А трава вдоль тропы касалась рук. И касалась ноздрей ее разогретая пыльца. Цветы так не умеют пахнуть, как трава. Это была уже вторая трава на заливном вдоль речки лугу.
Она много петляла в своей жизни, эта речка. Она разбросала много оврагов и оползней. Теперь они поросли где лесом, где буйной травой, а где остались песчаными срезами, и все это вместе давало эффект прекрасного, эффект зарождения счастья. И дед поселился посреди этой благодати рядом с еще четырьмя владельцами маленьких крепких домишек.
Дом был обнесен частоколом (я потом узнала – от лисиц, а то больно цыплят крадут), а сад – отличный фруктовый сад с ульями – вынесен за изгородь (люди здесь не воруют. Все свои, все на виду, даже и городские). Хозяйка деда была – старое издание белолицей гостиничной дежурной. И так же приветлива. Только что не испорчена службой. И щеки пожелтели немного от времени, но не сильно. Принесла меду в большой банке:
– Дед ушел, дак велел принять, угостить. Садитесь, садитесь к столу. И самоварчик готов.
Булки она пекла, посыпая их сверху мукой. И эта прихваченная жаром мука была особо вкусна. Говорила о саде, о пчелах, как дед хорош в пчеловодстве, что другие еще и медогонки не замарают, а у деда уже полно меда. И как умна пчела, что она «червит по взятке».
– Как это?
– А вот если мал цветочный урожай, взятка плохая, так она и потомства дает мало. (Я вспомнила, что пчелиные детки и правда похожи на червяков. «Червит!»)
– Деду помогаете?
– И деду, и по своему делу. Скотину обиходить надо, огород на грядки поднять.
За частоколом проплыла статная девушка с короткой белой косой.
– Светлана идет, – закивала бабка.
– Ваша?
– Нет. К соседям приехала с матерью. Мать-то ее – наша, с Горы. Да в самой столице прожила с детства и молодые годы. Хорошая была, дородная.

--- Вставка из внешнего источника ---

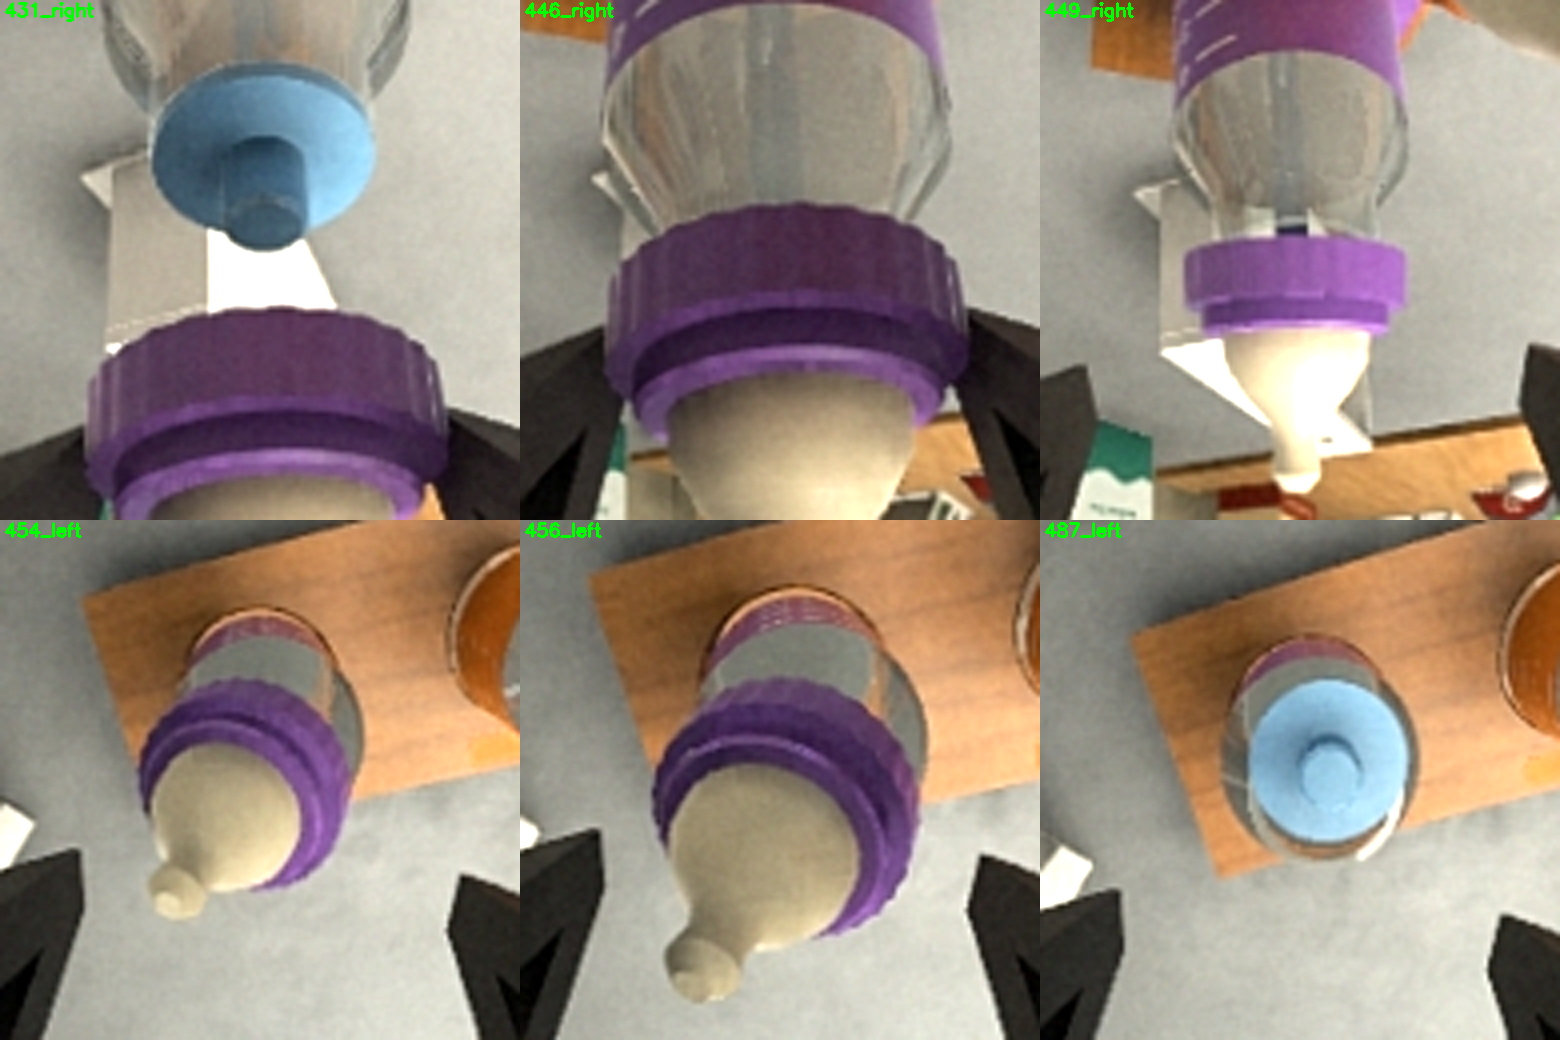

Девушка вошла, чуть пригнувшись в дверях. Была она не то чтоб красива, но, как говорят, осаниста. Какая-то была в ней порода, подпорченная чужой кровью. Лицо получилось узкоглазое, с недобранной. И всё же притягивающее взгляд. Может, от гордо вскинутой головы.
– Здравствуйте.
И нижняя губа натянулась прямо. Вовсе эта гримаса не была похожа на улыбку – где-то я уже видела ее. Видела! Волевая гримаса…
А кожа нежная, и эти льющиеся волосы. Верно, носит их распущенными, только здесь заплела для приличья. И эти волосы я тоже знаю.
– Как мамка-то? – спросила моя старуха.
– Ничего, бабушка. Ноги опять распухли.
– От жары.
Девушке было не так интересно про мамку. По молодости это неинтересно. Только потом, когда мы взрослеем… Но тогда уже поздно.
Девушке было интересно, кто я. Она тоже будто узнавала меня и не могла узнать. И мы глядели.
Сколько времени прошло? Когда? В какой жизни встречались? Может, в гостинице? Там, где висит объявление: «Работает стол самообслуживания электробритвой». (Вот клянусь – висит!) Может, она была администраторшей, сживавшей мне, что нет мест?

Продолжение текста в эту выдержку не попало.